UCSD Database Group Makes Strong Showing at the ACM SIGMOD/PODS 2006 Conference

The work of UCSD's Database Lab was very well received at this year's edition of  the ACM SIGMOD/PODS conference.
DB Lab members published a record 7 papers, one of which was awarded an Honorable Mention as top-3 finalist in the
SIGMOD Best Paper Award competition:

    Michalis Petropoulos, Alin Deutsch, Yannis Papakonstantinou:
    Interactive query formulation over web service-accessed sources.
    SIGMOD 2006


    This work is part of the DB group's broader research on tools that facilitate the task of data integration on the Web.

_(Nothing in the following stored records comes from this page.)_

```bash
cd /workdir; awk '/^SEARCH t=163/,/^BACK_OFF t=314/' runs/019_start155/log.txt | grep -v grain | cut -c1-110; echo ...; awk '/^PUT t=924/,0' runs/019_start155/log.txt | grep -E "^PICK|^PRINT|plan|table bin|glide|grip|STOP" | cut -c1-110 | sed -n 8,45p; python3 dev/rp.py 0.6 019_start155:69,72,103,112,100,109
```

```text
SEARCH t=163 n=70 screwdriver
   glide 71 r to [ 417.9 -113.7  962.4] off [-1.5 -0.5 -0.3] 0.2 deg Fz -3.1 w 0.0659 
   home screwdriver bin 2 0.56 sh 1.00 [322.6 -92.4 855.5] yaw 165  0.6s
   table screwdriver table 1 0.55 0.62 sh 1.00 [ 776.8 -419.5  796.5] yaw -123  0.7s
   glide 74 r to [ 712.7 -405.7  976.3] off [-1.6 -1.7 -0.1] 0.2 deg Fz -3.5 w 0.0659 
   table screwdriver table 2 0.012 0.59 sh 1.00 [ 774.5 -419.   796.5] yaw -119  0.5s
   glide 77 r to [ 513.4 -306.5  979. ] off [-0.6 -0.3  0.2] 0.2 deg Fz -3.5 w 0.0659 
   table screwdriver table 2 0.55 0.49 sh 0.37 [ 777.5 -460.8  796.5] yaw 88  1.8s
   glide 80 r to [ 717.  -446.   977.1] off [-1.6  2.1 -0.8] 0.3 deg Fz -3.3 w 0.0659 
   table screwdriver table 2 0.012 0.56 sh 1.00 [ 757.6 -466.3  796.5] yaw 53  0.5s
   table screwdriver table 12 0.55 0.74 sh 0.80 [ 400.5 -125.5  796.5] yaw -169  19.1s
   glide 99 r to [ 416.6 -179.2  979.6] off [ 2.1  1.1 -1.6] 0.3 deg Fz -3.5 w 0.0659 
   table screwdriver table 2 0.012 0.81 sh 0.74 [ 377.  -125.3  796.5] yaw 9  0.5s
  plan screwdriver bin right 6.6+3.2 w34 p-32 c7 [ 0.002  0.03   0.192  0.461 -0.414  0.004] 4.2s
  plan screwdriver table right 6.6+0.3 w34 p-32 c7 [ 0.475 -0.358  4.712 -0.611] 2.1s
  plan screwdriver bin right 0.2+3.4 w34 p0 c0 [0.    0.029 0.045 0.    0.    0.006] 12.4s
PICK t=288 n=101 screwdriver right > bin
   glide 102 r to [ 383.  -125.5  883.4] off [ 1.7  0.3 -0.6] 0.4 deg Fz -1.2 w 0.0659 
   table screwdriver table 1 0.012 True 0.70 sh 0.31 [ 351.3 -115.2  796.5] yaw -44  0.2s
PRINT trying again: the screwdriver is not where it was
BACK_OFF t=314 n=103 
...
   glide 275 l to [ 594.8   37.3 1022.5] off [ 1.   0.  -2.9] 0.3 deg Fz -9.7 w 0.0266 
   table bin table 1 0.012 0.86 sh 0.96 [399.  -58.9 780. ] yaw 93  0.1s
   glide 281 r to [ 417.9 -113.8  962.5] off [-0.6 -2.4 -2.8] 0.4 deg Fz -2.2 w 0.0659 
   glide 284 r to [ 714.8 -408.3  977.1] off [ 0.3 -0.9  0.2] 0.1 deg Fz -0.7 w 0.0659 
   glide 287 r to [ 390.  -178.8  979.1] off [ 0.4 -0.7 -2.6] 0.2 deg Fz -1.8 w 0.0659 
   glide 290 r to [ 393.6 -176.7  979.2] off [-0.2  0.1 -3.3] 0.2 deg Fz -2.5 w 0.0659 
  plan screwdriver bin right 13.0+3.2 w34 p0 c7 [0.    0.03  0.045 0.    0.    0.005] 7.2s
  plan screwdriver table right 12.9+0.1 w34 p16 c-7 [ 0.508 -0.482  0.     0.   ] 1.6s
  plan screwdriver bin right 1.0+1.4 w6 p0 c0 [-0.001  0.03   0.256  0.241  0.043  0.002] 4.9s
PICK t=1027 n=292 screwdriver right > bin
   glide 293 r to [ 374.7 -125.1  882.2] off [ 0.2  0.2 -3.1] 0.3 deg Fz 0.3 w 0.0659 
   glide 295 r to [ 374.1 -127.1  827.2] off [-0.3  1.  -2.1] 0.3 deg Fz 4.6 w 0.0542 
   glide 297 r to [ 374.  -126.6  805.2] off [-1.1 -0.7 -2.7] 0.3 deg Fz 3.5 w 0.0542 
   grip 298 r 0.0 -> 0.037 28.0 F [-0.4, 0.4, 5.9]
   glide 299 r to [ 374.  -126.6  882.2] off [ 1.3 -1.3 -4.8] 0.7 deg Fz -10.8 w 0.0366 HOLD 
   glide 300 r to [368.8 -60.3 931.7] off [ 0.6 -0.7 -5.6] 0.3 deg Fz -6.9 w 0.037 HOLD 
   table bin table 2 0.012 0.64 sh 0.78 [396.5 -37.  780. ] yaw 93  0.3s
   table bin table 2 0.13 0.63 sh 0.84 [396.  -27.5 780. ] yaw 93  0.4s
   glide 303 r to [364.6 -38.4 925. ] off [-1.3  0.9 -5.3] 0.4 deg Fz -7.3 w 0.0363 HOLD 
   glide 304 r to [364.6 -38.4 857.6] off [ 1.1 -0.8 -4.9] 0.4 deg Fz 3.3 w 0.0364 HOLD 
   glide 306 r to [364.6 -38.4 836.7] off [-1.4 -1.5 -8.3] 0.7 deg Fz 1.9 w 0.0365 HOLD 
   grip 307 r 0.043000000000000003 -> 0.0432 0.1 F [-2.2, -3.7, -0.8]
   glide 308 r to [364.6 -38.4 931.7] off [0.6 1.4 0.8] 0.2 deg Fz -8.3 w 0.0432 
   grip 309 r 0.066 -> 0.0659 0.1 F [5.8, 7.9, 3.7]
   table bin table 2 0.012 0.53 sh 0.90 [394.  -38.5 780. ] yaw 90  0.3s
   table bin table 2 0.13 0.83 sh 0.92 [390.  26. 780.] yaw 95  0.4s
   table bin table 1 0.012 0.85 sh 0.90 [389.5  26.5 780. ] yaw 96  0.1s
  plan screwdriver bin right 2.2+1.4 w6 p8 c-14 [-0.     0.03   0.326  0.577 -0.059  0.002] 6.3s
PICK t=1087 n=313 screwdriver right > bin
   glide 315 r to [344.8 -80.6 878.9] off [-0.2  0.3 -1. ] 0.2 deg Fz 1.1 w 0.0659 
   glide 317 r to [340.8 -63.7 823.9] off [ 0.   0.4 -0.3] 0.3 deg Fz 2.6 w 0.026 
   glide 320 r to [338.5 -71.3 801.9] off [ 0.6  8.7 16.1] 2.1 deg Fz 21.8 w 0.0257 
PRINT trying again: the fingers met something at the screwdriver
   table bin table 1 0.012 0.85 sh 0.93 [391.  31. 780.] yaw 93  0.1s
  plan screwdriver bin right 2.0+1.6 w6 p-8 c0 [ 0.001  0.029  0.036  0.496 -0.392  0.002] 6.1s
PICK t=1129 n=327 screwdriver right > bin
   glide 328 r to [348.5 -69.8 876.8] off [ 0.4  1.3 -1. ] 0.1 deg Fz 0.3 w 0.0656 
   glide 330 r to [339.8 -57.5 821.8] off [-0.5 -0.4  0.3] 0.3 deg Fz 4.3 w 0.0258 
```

The paper addresses a serious problem faced nowadays by developers of applications that try to access data from autonomous information sources available on the Web. Such information sources typically do not support all possible queries against their data due to commercial, privacy, or efficiency reasons. For instance, Amazon.com allows applications to retrieve all corresponding titles given an author name, but rejects queries which list the entire book catalog. The prevalent mechanism used for supporting only a restricted set of queries is to package them as Web services. Past works have shown how integration software can automatically find ways to answer feasible queries, i.e., queries that can be answered by combining and filtering the results of multiple service calls. The problem is that developers of integration applications need to formulate feasible queries; infeasible queries were previously rejected without any explanatory feedback, trapping developers in a frustrating trial-and-error cycle.

The paper solves this problem by introducing the CLient guIDE (CLIDE) visual interface which guides the developer toward formulating feasible queries. During the interaction with the developer, the interface uses a color scheme to suggest at each step how the query under construction can be edited to eventually yield a feasible query. The interface is designed to enable an optimal interaction with the developer in a precise sense which is formalized based on the following principles: CLIDE guarantees that the suggested query edit actions are

     a. complete  (i.e. each feasible query can be built by following only suggestions),
     b. rapidly convergent (the suggestions are tuned to lead to the closest feasible completions of the query) and
     c. suitably summarized (at each interaction step, only a minimal number of actions needed to preserve completeness are suggested).


The other SIGMOD/PODS 2006 papers (co-)authored by UCSD DB Lab members are listed below.

Full research papers

    Nicola Onose, Alin Deutsch, Yannis Papakonstantinou, Emiran Curtmola:
    Rewriting nested XML queries using nested views.
    SIGMOD 2006

    Sihem Amer-Yahia, Emiran Curtmola, Alin Deutsch:

    Flexible and efficient XML search with complex full-text predicates.
    SIGMOD 2006

    Georg Gottlob, Alan Nash:

    Data exchange: computing cores in polynomial time.
    PODS 2006

    Alin Deutsch, Liying Sui, Victor Vianu, Dayou Zhou:

    Verification of communicating data-driven web services.
    PODS 2006


System demonstration papers

    Heasoo Hwang, Vagelis Hristidis, Yannis Papakonstantinou:
    ObjectRank: a system for authority-based search on databases.
    SIGMOD 2006

    Alin Deutsch, Liying Sui, Victor Vianu, Dayou Zhou:
    A system for specification and verification of interactive, data-driven web applications.